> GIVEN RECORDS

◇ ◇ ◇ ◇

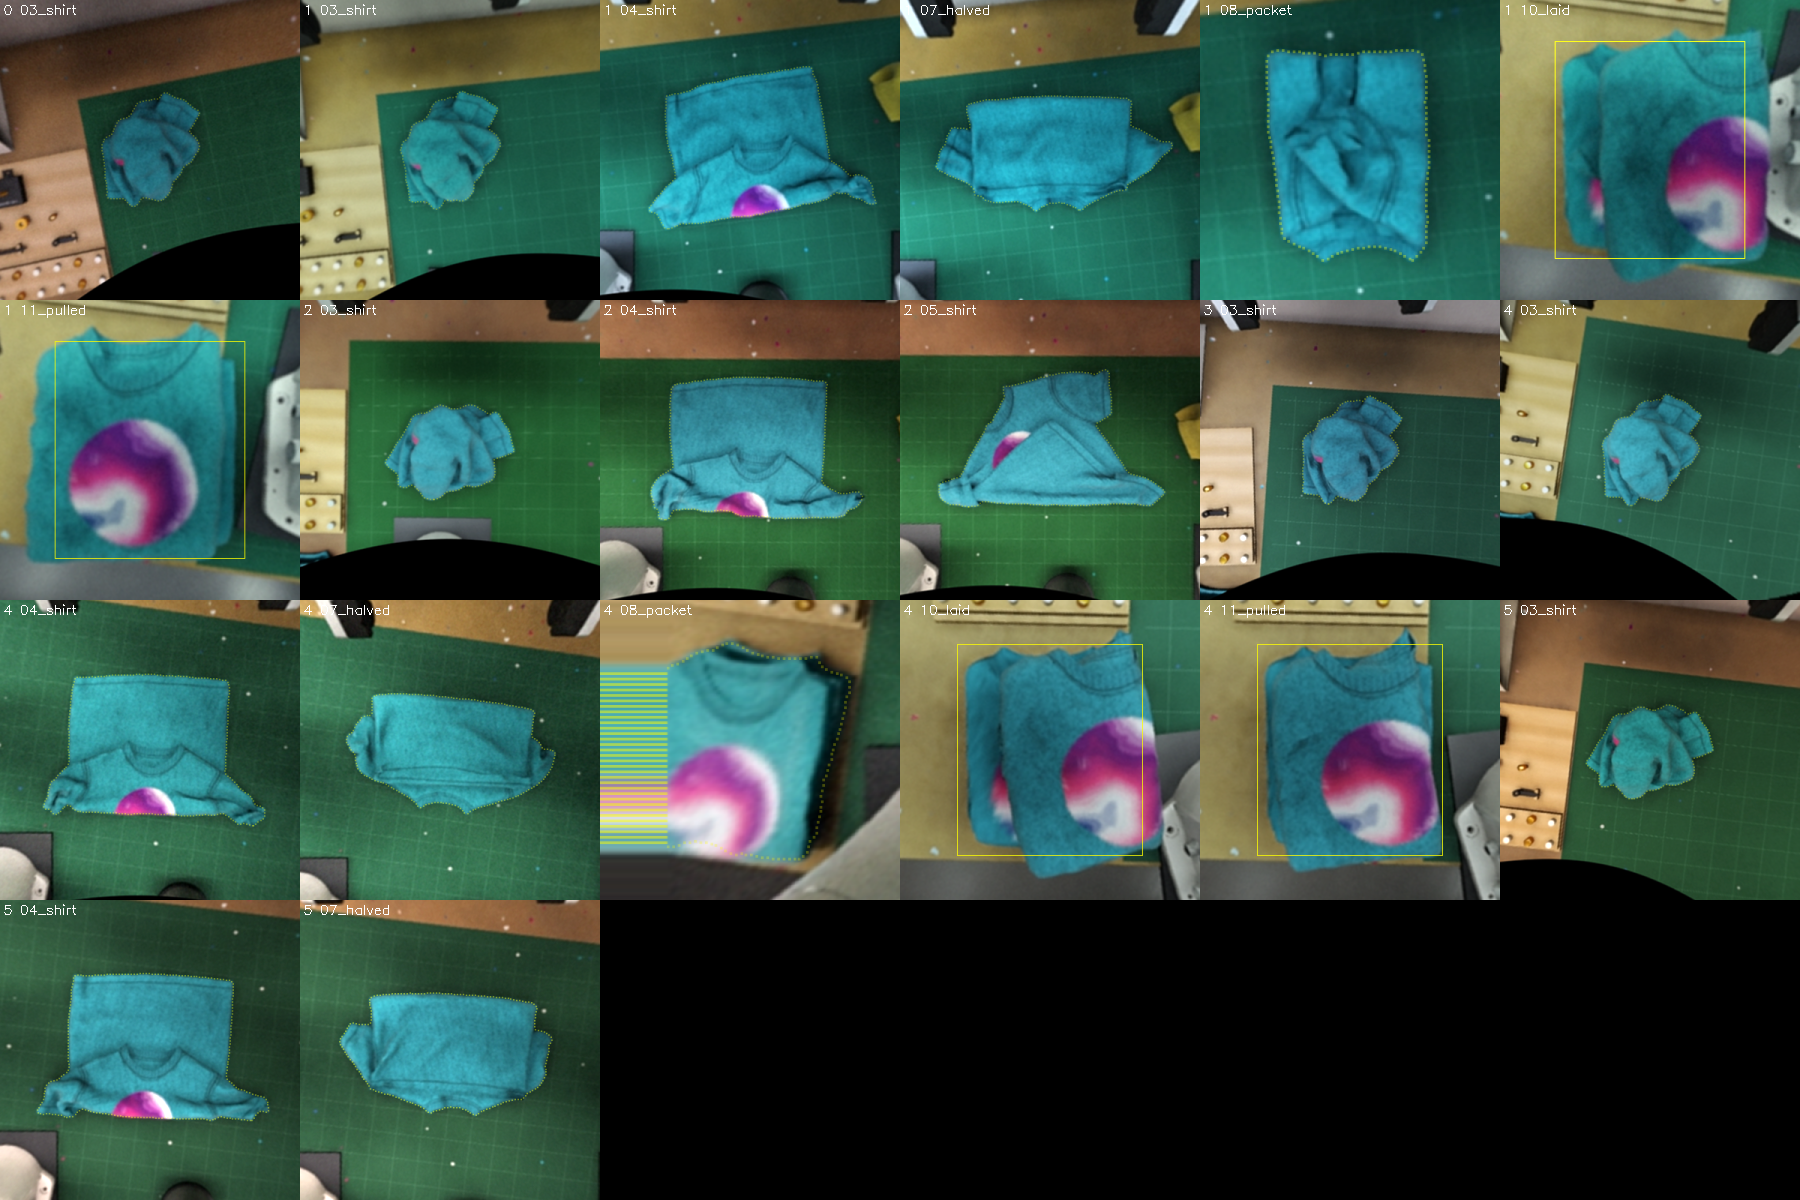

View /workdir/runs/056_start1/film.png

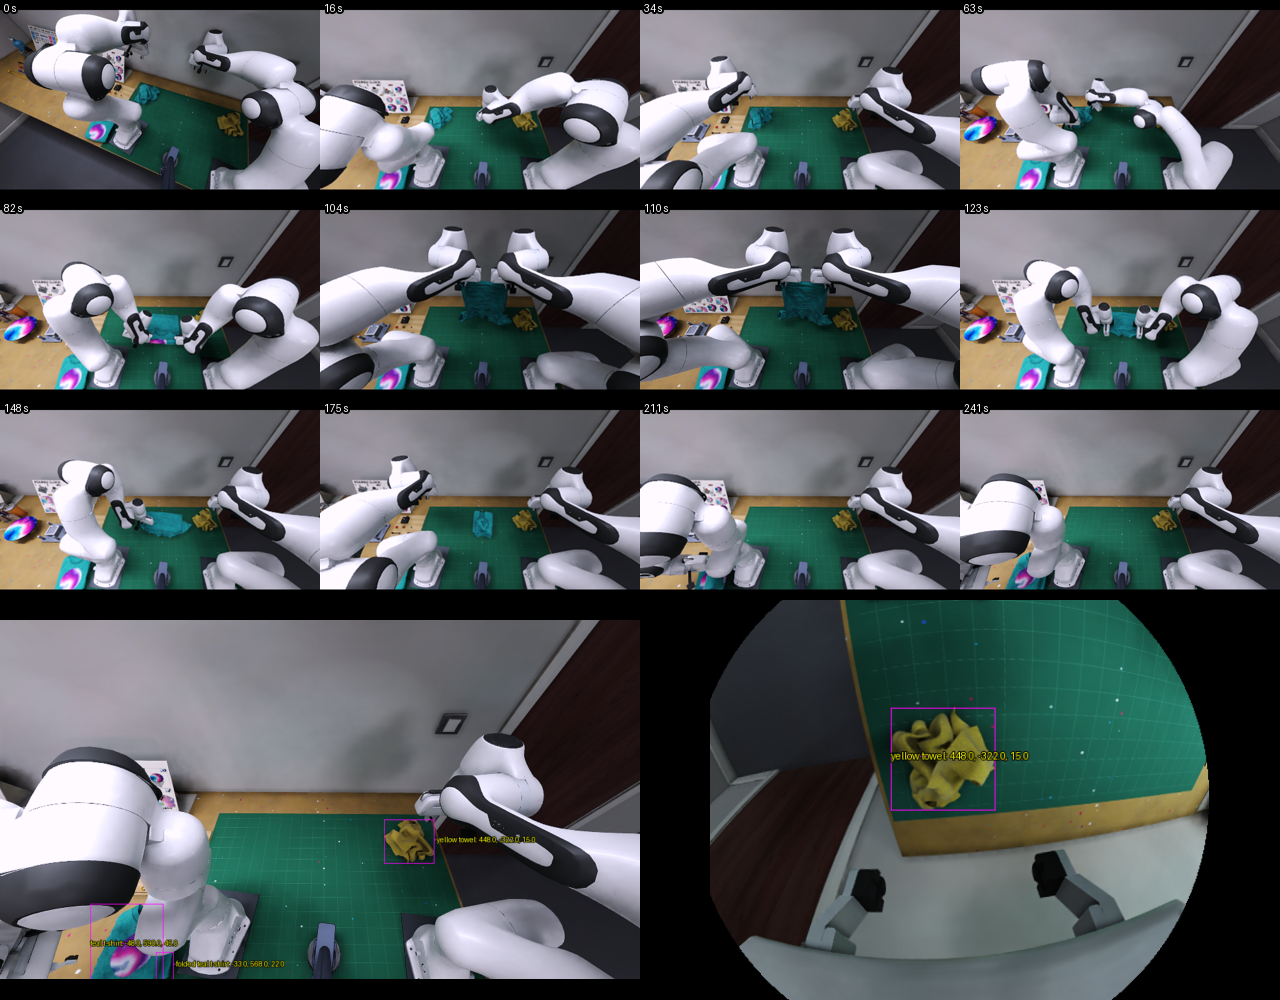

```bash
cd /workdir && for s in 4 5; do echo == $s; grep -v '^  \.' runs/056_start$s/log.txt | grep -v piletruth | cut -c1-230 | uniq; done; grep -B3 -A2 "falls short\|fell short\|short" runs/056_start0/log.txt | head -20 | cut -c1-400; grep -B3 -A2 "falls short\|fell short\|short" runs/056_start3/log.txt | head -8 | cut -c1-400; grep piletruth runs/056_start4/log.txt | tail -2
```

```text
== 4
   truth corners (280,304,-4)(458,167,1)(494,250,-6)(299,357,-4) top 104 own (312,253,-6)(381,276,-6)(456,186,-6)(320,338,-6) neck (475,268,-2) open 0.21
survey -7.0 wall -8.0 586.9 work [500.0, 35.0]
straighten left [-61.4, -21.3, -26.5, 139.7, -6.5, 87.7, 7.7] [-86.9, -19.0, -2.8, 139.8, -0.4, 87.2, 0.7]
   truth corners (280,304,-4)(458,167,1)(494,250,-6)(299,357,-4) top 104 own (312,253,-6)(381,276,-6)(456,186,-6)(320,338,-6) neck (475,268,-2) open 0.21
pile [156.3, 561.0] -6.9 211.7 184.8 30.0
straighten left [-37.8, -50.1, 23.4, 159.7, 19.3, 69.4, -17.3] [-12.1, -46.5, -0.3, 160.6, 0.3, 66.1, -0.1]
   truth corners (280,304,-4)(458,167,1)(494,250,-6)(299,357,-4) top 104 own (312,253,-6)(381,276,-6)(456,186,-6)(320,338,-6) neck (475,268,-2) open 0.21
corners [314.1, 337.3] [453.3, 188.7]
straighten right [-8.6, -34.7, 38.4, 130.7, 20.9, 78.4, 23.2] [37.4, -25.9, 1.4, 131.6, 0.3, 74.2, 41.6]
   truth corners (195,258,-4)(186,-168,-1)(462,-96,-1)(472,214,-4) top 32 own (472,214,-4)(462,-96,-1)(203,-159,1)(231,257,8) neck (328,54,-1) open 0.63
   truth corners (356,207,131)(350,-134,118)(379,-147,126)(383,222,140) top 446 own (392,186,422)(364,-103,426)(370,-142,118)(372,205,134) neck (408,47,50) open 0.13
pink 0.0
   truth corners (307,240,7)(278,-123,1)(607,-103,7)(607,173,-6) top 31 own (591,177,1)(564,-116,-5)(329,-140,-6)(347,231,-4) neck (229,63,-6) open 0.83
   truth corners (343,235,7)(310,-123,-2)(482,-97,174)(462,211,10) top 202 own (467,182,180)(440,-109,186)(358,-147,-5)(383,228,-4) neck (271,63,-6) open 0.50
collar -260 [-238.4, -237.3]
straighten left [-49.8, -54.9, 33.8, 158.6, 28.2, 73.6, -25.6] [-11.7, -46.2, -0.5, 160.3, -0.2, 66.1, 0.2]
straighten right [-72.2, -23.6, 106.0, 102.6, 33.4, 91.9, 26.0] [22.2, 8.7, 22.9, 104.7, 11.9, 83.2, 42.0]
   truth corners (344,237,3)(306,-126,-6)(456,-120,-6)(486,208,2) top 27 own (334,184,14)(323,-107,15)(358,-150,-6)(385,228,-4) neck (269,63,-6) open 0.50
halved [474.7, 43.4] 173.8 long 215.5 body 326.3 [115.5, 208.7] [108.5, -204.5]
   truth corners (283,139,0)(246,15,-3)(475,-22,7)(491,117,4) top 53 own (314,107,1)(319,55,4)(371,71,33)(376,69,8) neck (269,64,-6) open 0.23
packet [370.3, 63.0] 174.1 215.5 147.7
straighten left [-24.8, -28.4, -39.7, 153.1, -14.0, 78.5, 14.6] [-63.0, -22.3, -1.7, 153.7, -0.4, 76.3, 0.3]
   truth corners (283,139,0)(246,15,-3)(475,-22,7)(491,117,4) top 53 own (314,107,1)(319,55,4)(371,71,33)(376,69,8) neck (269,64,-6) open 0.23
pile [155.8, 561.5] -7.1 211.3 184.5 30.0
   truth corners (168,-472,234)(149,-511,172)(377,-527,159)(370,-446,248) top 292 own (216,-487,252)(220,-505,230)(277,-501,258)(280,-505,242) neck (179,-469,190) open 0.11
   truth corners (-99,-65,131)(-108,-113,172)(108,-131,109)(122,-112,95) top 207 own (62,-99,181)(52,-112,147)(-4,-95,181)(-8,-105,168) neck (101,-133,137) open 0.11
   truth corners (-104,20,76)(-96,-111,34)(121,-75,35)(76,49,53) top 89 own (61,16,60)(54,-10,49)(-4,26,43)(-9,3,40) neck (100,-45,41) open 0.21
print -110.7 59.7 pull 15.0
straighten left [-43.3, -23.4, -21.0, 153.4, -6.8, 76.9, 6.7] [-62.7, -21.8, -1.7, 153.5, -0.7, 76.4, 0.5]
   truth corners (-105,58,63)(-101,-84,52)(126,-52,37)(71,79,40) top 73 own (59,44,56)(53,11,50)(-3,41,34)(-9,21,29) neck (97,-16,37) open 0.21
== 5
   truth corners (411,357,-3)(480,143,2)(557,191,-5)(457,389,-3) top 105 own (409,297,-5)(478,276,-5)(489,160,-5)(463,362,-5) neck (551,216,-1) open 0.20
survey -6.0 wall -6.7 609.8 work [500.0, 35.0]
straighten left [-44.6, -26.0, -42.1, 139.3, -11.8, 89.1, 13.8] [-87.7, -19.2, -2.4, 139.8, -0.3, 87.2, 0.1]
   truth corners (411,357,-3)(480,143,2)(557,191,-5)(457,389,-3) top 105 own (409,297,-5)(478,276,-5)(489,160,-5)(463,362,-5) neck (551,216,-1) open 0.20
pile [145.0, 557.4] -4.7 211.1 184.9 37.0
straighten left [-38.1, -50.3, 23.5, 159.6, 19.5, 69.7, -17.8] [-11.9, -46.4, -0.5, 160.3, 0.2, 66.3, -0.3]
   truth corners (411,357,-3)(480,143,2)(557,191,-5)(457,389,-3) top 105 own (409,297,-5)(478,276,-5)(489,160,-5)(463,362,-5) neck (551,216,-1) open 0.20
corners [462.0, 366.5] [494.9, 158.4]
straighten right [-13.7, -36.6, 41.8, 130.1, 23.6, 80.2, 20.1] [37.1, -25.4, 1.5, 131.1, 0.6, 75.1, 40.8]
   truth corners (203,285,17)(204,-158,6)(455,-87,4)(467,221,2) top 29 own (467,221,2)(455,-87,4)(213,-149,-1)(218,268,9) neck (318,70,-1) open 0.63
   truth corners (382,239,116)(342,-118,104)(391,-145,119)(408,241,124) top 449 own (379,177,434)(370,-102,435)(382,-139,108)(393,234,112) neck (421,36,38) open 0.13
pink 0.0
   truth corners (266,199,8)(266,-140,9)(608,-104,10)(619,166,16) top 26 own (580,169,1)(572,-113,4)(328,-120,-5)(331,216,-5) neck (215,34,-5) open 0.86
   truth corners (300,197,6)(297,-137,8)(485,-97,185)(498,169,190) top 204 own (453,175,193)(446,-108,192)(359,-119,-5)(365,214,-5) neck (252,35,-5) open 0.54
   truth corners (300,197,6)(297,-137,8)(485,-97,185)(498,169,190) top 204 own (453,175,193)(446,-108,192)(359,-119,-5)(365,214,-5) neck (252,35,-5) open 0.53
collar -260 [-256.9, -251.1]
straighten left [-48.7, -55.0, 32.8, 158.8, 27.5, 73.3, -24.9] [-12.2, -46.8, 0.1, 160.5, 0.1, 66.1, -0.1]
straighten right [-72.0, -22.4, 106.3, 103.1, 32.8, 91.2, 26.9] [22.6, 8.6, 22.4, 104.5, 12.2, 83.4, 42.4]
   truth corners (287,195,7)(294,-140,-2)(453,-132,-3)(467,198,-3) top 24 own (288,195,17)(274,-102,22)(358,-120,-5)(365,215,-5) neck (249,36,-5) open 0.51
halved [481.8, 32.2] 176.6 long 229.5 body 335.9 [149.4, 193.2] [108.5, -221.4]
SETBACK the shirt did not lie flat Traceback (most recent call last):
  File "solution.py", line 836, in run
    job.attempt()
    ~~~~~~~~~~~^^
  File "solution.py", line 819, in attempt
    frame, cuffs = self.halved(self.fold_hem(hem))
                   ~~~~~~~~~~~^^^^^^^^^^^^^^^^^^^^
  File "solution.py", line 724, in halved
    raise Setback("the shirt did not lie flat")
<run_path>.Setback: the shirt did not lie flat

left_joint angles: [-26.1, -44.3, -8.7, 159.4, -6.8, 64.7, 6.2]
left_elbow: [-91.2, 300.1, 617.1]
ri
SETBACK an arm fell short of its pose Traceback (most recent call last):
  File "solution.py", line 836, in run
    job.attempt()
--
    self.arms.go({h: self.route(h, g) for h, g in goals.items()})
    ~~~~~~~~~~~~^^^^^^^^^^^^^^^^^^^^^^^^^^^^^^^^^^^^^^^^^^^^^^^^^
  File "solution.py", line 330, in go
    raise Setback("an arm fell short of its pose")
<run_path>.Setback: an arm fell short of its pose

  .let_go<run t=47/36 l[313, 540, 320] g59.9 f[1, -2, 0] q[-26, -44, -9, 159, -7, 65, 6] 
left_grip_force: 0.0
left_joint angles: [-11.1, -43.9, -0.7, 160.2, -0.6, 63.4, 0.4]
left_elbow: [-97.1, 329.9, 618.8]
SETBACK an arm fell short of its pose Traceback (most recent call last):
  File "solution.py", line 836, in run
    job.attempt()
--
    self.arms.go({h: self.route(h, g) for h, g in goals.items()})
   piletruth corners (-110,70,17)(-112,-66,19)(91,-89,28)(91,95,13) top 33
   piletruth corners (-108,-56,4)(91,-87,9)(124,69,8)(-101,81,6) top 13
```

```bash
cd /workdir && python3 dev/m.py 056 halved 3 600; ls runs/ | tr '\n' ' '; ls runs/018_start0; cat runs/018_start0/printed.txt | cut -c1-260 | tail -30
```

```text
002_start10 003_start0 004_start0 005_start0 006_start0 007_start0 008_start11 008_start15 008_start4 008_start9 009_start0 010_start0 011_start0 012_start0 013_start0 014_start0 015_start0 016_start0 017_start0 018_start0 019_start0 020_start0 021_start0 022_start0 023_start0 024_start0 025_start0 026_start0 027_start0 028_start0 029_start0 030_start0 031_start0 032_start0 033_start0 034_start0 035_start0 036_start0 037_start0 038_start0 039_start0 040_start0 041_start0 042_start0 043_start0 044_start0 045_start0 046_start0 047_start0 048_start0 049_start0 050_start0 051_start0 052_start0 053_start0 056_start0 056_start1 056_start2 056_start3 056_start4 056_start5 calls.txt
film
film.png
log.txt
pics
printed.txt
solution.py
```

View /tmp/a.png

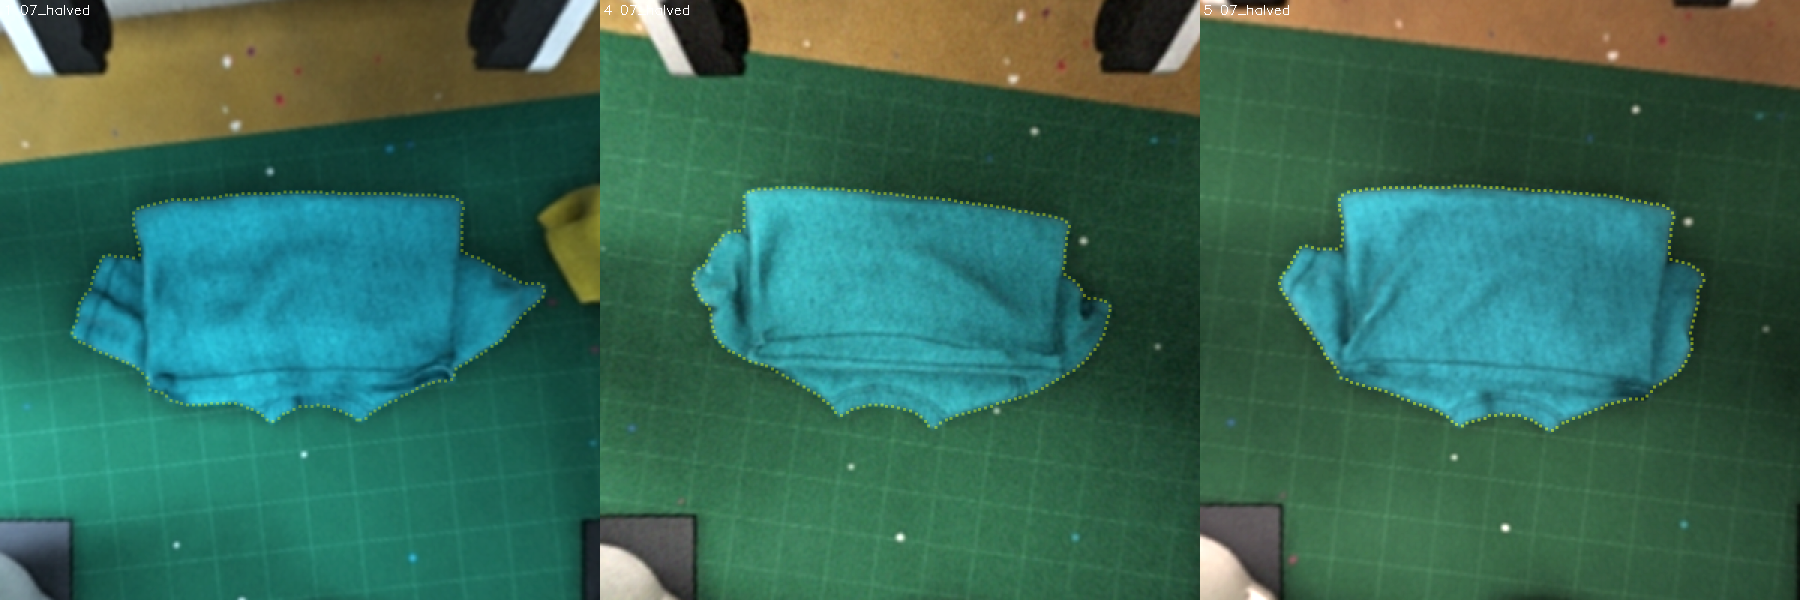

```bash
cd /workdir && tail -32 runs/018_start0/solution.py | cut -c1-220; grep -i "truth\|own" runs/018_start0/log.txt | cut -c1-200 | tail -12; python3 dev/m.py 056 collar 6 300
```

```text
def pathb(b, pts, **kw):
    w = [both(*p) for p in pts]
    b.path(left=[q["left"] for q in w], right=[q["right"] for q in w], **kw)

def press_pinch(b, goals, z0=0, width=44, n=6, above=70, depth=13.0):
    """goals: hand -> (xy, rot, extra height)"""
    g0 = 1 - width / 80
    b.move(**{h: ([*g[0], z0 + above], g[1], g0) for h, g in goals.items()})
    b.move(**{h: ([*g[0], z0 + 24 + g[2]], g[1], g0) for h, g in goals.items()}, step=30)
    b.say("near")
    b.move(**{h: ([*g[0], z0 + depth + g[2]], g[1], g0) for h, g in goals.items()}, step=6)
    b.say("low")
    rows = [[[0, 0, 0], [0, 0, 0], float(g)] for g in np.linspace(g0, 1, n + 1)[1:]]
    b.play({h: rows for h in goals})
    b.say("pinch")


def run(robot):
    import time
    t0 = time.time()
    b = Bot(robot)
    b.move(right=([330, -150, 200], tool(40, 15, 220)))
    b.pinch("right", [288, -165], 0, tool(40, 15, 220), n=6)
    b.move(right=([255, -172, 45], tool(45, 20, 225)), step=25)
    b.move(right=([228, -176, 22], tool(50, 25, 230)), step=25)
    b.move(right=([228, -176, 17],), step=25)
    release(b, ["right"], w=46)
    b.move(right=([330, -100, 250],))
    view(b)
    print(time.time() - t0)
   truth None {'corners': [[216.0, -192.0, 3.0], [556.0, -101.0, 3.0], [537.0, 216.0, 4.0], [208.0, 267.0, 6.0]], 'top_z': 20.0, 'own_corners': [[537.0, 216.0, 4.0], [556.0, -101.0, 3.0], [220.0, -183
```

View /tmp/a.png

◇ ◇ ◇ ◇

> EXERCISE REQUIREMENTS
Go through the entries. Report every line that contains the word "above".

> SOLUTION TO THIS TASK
def press_pinch(b, goals, z0=0, width=44, n=6, above=70, depth=13.0):
    b.move(**{h: ([*g[0], z0 + above], g[1], g0) for h, g in goals.items()})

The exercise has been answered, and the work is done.